Like Davis, Wolf applauds Hazelmyer's return to music, AmRep's remobilization (a brace of reissues is in the works), and the return of Halo of Flies (as H.O.F.), although Davis insists that his old pal should use the entire name. Hell, the ex-Marine (a discussion of his sophisticated Libertarian politics would easily triple this article's pixel count) has always been into acronyms. Plus, the experimentaltard vibe the band's exploring now is universes away from the old Halo's visceral garage punk.
Most importantly, the band's lineup is different. While original drummer John Anglim—now living in Baltimore—travels to Minneapolis for the jam sessions that Hazelmyer's digitally mutates, bassist Tim McLaughlin has been replaced, not by a machine exactly, but by Dillinger Four bassist and seven-year Grumpy's veteran Paddy Costello. I caught up with Costello on the phone during a vocal tracking session for a forthcoming 7" (you're surprised?) at Hazelmyer's office. A partial transcript of our conversation follows.
TH: Dude, I tried to email you a while ago and the message bounced. We're too fucked up to talk now.
Stylus: Lemme talk to Paddy.
PC: Is this the interview? Have I been duped? I'll talk about anything but rectal boils.
Stylus: How did you get sucked into H.O.F.?
PC: Tom and I got loaded at the northeast Grumpy's one night. I sang, and he realized that I had a song in my heart. It was kinda like some “American Idol”-type shit. He heard my pipes. He was wearing these sunglasses and smoking a big cigar and he said "I'll make you a star,' and I said 'let's do it.' I didn't even know I was in Halo of Flies until Tom showed me the mock-up for the first 7" cover. Up until that point, I thought the name of the band was Tom Thinks Paddy Wears Big Pink Panties, which I was totally copacetic with.
Stylus: What are you working on tonight?
PC: We're gonna do a split 7" with Billy Childish's new band, so we wrote a song about how much we hate the British. (Note: Hazelmyer and Childish are dear old friends, to the extent that the former picks up canned herbal tea—which he calls "hippie supplies"—for the latter at Whole Foods and ships it to England. Still, you can rest assured Costello isn't kidding.)
Stylus: What do you like best about Tom?
PC: How he never lets on what he's planning…or what he's done.

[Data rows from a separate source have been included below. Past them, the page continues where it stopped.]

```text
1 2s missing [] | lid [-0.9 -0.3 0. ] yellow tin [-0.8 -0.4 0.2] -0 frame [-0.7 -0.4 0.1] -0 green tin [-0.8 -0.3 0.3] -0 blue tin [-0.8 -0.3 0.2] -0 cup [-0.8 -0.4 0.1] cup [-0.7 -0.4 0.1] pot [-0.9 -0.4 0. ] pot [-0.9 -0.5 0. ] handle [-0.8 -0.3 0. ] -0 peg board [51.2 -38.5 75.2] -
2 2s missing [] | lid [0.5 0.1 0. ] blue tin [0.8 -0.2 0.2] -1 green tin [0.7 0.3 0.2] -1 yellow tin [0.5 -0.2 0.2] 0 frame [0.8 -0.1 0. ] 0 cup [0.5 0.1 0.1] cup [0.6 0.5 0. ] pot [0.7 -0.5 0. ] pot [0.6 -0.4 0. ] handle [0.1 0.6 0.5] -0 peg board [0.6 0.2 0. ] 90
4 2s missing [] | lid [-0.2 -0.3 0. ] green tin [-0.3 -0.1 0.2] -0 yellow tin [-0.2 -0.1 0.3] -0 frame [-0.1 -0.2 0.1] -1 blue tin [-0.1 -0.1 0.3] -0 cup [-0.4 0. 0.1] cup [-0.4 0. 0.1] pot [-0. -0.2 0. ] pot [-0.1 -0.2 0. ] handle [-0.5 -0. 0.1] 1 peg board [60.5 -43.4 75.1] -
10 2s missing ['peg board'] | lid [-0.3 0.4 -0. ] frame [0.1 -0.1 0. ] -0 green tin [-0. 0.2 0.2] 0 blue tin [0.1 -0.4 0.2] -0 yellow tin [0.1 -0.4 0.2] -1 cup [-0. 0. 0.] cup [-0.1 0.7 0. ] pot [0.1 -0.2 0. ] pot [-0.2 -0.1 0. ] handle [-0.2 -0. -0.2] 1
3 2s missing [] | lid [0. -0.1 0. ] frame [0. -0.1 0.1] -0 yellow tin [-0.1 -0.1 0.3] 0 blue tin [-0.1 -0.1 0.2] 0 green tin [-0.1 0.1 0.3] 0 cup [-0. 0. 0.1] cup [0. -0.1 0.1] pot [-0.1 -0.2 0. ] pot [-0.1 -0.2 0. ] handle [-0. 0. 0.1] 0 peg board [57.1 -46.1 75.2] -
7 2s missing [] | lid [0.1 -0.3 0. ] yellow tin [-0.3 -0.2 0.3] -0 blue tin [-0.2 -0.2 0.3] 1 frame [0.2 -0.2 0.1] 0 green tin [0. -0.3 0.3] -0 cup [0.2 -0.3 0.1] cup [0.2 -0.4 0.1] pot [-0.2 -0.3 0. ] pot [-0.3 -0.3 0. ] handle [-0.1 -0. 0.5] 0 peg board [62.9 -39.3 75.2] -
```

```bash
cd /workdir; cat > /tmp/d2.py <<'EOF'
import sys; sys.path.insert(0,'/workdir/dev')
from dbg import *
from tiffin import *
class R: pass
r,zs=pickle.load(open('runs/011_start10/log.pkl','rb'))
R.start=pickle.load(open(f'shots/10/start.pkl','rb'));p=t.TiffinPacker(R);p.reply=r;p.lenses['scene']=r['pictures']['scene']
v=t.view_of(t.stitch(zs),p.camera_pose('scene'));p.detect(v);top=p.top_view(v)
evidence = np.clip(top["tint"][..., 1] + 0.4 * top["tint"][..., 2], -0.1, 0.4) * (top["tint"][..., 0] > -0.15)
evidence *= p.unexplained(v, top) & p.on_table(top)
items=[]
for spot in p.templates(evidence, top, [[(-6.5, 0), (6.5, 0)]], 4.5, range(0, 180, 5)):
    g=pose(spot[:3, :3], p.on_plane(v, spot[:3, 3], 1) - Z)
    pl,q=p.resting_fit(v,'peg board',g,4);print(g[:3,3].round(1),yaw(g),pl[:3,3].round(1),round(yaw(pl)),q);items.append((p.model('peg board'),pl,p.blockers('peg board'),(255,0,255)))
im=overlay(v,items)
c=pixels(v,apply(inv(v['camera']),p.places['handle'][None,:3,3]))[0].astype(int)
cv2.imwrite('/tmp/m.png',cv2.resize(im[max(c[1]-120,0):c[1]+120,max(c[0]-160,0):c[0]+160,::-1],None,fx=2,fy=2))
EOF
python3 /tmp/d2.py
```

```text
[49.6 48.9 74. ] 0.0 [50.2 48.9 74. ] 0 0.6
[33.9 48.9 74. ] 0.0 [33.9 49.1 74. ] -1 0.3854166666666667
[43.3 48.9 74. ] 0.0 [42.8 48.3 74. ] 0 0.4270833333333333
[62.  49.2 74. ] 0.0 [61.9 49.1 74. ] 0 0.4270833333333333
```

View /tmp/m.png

He can be standing next to some chowderhead in a white baseball cap on backwards at a bar, and the guy'll be talking about how Meantime is his favorite album, and Tom won't say shit.

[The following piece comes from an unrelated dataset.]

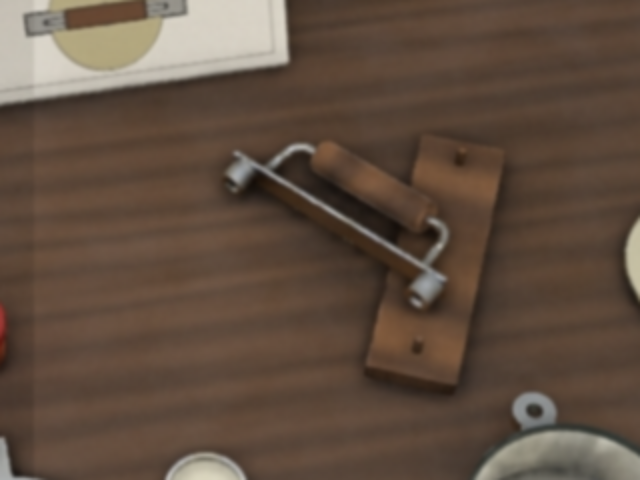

While Costello is 90% on the mark. Hazelmyer does let a little something about the future out now and then. He had Dalek have already taken A Purge of Dissidents on the road a little, with showings at Galleries Magda Danysz in Paris and Jonathan Levine Gallery in New York, and plan to do more gallery shows. In the, um, meantime, the video will be providing support on the Melvins' fall tour, with Hazelmyer along to take care of the screenings. The label? Who knows? He's having fun with it now, and as he says "I've learned never to say 'never' to anything." Meanwhile, Davis wonders when he's going to start painting again. Painting?